Category: Culture

  • Learning to See

    How you learn to see
    The hope eternally
    When you’re sure to leave
    Oh, leave at last
    — The Avett Brothers, Morning Song

    This blog post is being written exactly one hour later than normal, and yet at the same time as yesterday. Someone’s idea of daylight savings time flips the clock forward or backward in their respective seasons, and we all wonder why. Like most foolish rituals, it sticks because some people don’t like change. So here we are once again, changing the clocks and the morning ritual of writing before the madness of the day. What time is it really? It’s time to let go of what was.

    Lately the house has experienced changes. As the days grow longer, the communal vibe felt around the holidays fades further from memory. We often don’t stop our own scramble through the days long enough to feel the changes. Work and family commitments, a relentless winter and the rapidity of a finite life hold our attention. The day-to-day routine feels the same, but there are subtle changes.

    The dog, normally walking effervescent joy, has a look in her eyes that says something is off. Her appetite is off, her walks are more distracted. Something has changed in her mind. And then there’s the cat, normally a little ball of hate around the dog anyway, she’s gone out of her way to express it lately. Is the dog being bullied by the cat? Are they both feeling scarcity of attention and expressing it through their interaction with each other? When exactly did I become a pet psychiatrist? Pets react to change just as we humans do. They’re usually at least one paw ahead of us.

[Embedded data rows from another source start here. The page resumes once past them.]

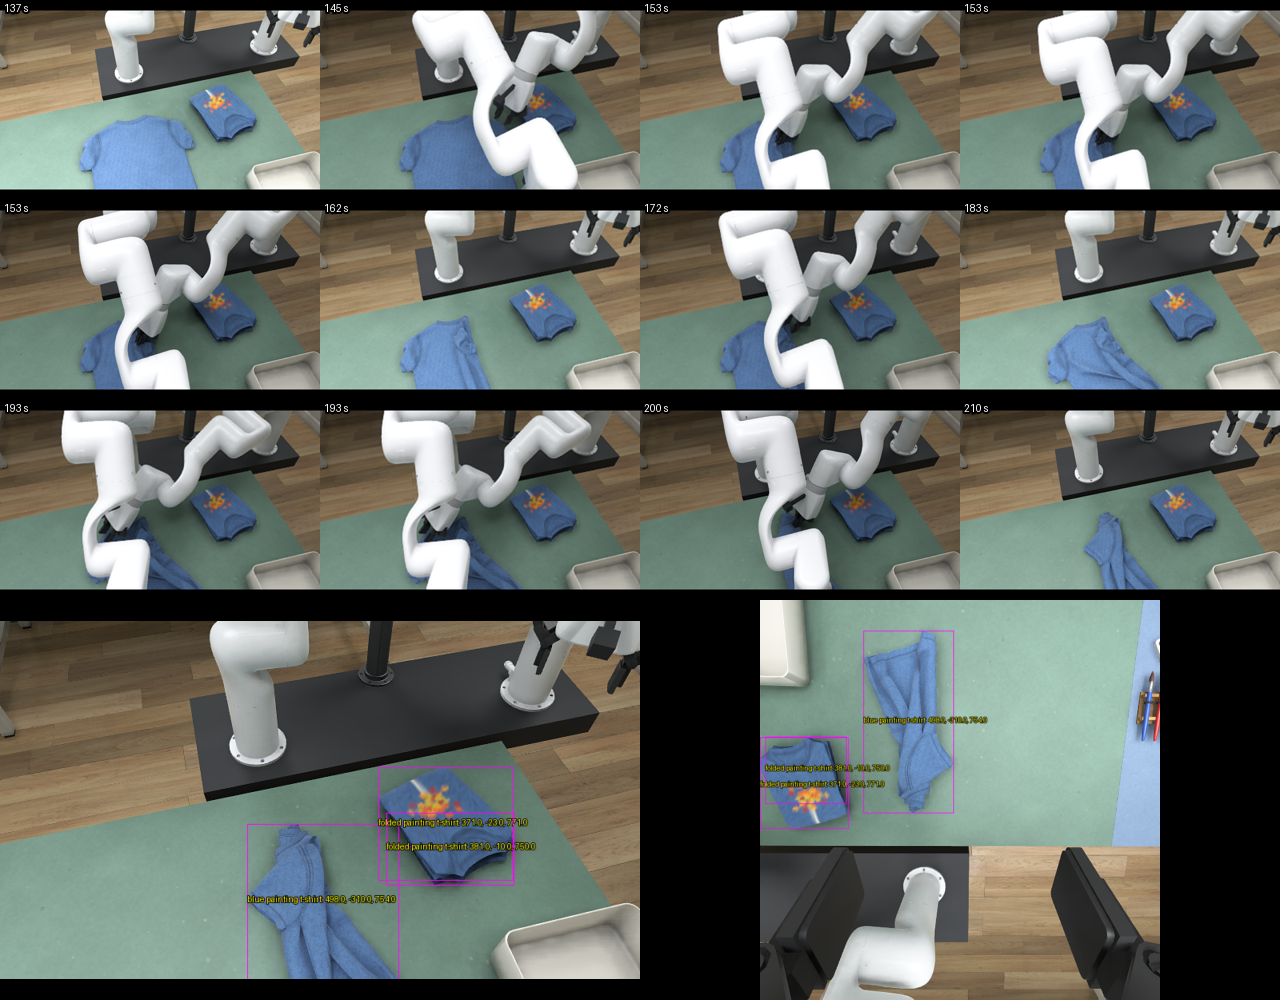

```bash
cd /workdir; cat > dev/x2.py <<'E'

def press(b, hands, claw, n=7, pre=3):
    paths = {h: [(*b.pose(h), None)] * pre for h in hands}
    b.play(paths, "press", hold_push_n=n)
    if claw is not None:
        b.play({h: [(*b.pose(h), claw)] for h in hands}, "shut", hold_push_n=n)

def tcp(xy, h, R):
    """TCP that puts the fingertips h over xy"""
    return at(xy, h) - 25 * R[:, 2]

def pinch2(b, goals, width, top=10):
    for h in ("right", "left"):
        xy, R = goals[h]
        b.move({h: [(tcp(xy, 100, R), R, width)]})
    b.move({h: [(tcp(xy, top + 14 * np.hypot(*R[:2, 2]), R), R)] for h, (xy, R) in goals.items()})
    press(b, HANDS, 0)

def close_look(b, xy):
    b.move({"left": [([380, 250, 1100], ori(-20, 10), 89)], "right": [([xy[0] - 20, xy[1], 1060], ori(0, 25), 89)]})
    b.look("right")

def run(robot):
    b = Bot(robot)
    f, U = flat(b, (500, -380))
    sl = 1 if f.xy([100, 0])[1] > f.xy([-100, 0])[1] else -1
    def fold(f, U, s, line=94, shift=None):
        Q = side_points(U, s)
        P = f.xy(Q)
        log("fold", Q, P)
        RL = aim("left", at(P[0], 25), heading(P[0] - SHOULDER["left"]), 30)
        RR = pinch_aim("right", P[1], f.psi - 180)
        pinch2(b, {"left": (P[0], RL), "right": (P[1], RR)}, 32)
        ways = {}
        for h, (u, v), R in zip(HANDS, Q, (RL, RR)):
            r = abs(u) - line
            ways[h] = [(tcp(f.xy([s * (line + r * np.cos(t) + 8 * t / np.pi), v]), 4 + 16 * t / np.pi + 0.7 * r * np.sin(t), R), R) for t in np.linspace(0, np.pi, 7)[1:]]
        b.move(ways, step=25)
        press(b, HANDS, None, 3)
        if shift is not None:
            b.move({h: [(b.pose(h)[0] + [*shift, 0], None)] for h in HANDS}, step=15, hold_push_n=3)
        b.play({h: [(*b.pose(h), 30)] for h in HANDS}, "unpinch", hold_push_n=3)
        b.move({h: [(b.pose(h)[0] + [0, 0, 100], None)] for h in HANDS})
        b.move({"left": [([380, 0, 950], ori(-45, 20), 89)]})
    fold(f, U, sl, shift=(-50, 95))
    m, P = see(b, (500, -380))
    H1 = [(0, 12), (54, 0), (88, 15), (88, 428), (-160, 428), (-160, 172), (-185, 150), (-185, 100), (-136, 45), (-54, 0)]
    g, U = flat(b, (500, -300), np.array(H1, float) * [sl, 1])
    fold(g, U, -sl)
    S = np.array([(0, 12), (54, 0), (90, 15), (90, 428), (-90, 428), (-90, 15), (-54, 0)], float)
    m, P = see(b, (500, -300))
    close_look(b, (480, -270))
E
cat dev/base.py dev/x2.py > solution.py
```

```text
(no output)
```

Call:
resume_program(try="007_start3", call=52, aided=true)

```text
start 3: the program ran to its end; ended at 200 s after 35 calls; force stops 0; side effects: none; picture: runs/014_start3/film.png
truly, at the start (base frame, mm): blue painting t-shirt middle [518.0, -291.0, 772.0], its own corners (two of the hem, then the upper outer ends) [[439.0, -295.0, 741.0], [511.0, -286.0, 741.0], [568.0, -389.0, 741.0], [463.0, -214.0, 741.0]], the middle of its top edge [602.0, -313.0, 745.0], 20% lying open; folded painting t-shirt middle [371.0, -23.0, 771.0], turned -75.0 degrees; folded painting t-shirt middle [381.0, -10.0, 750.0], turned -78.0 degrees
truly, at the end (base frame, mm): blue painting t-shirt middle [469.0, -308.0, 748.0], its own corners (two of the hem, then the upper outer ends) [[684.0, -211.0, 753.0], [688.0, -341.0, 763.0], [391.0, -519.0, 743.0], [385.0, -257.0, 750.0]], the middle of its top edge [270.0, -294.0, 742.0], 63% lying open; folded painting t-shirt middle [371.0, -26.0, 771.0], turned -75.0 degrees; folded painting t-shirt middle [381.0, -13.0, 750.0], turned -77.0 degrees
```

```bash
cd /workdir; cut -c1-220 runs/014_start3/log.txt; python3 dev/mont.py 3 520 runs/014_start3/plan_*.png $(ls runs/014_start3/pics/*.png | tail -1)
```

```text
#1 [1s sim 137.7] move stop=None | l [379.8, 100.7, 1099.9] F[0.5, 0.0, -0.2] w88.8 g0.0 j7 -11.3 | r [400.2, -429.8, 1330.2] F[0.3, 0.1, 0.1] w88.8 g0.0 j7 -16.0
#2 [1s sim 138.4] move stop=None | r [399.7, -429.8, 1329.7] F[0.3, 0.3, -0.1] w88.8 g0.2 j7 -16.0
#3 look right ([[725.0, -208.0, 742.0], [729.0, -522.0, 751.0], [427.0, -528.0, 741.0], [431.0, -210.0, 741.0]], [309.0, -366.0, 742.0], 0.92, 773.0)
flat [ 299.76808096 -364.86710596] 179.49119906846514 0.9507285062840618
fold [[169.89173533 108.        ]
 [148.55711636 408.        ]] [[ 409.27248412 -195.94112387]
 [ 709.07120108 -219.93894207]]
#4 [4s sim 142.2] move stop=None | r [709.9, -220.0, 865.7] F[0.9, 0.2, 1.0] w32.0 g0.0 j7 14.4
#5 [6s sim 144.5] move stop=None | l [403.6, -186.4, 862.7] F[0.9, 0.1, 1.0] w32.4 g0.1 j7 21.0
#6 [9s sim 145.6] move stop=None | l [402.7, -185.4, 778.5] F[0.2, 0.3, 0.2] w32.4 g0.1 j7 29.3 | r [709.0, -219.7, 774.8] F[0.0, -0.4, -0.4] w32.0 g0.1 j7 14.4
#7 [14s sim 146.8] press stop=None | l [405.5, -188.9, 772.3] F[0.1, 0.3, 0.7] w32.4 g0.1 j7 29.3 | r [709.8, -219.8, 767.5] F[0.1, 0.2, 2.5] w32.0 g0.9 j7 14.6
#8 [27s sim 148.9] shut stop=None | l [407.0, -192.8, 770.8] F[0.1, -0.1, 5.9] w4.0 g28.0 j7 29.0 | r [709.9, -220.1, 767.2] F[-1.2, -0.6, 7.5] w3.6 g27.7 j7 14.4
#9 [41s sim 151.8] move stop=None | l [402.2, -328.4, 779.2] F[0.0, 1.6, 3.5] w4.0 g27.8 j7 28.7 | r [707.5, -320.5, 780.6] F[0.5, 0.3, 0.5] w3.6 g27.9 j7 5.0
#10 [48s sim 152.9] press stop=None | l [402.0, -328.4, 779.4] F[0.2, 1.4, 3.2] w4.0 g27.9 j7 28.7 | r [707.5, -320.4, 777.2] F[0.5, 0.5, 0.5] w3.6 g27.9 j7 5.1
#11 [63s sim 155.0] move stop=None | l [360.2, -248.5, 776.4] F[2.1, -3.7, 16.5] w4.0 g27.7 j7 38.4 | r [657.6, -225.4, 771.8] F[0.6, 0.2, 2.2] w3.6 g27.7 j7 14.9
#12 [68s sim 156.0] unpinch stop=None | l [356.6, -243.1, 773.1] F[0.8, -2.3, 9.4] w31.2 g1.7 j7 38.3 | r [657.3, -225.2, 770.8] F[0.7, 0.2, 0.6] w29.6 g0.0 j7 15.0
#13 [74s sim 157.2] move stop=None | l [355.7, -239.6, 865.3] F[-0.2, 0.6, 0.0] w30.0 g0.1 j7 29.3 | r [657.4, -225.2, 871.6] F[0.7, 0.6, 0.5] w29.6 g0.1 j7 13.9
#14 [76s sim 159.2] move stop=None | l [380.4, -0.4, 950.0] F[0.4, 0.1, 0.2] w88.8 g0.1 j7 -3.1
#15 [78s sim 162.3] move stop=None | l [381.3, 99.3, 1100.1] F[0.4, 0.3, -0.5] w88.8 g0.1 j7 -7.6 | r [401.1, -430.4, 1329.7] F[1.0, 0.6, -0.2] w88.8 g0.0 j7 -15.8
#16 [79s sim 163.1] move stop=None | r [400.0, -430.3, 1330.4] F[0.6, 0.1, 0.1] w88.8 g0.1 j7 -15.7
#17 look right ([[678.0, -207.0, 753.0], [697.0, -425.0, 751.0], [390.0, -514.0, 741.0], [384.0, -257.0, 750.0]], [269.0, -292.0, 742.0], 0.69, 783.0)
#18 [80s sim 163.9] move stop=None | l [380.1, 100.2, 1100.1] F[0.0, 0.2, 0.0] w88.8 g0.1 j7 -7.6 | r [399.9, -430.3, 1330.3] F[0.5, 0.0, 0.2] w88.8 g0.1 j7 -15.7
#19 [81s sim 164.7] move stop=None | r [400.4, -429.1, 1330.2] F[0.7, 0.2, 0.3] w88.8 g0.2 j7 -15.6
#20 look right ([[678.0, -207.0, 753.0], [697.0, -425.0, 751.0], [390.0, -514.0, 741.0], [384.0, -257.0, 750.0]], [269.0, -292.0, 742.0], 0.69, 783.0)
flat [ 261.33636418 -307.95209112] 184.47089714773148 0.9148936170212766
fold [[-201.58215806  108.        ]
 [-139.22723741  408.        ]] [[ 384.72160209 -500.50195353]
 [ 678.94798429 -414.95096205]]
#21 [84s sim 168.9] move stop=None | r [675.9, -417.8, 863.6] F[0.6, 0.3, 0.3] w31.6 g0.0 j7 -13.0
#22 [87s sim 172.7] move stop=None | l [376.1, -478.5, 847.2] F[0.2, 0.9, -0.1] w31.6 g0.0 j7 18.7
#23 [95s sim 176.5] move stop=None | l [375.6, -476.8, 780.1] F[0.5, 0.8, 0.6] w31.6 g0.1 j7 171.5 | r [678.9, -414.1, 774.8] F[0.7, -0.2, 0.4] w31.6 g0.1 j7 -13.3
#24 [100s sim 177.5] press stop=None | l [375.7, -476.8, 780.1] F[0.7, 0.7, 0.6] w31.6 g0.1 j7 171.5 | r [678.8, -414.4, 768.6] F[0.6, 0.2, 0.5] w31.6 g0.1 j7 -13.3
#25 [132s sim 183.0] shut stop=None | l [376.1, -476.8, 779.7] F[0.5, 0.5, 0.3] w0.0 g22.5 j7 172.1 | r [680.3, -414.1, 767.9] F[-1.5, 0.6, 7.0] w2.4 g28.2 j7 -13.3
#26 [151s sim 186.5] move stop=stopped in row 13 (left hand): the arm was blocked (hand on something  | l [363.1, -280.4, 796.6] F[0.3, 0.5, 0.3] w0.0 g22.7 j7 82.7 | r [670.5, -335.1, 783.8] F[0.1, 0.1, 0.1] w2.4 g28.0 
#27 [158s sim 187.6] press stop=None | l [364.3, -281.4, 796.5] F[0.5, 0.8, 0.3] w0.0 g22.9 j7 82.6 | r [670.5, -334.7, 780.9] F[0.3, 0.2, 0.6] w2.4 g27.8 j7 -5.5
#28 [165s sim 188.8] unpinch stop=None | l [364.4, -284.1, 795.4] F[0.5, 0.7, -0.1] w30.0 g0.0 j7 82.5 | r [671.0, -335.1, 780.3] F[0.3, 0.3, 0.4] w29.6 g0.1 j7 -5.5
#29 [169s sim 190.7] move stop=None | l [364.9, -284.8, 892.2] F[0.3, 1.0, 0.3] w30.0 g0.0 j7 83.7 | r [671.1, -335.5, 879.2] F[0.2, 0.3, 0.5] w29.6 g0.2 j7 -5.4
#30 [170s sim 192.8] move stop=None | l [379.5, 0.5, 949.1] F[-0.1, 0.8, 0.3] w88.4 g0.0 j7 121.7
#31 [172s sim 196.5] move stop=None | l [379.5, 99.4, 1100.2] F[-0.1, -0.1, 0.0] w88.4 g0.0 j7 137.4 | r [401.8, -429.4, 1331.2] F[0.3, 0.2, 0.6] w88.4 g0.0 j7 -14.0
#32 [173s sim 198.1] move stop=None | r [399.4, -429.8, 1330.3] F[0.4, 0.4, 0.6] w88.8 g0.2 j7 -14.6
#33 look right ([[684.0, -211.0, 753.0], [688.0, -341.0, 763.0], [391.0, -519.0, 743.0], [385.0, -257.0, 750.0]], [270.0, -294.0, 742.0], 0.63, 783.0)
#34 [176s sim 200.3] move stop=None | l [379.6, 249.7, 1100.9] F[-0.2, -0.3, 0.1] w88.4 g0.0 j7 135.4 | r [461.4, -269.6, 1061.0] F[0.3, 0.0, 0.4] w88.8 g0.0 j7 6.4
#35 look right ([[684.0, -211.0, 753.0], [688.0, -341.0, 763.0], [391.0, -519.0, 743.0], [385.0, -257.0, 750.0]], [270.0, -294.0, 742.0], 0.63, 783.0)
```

    There are forces larger than ourselves at work in the universe. Take that to mean whatever you want it to mean in your own march to infinity, but to me, some measure of hope begins with stepping away from the self and connecting with others. We are here on this brief dance through time together. Tell me, what do we really see? The changes are within us, seeking expression in the time we are given. Life goes on, and so to must we. One subtle step towards the infinite after the other.

  • Break It Down

    “If you repeated what you did today 365 more times, will you be where you want to be next year?” — Kevin Kelly, Excellent Advice for Living

    This week I experienced something called Instrument-Assisted Soft Tissue Mobilization (IASTM), which is a fancy way of saying a highly-trained physical therapist used a chunk of metal to scrape my leg to what felt like a bloody pulp. It turned out there was no blood, just the breaking up of scar tissue accumulated over many stubborn years of telling myself that my ankle would just get better on its own. This procedure helps undo what’s been done through micro-trauma to the scarred areas. It turns out those micro-traumas create a bit of state change in the recipient. Ouch. But also, revelation.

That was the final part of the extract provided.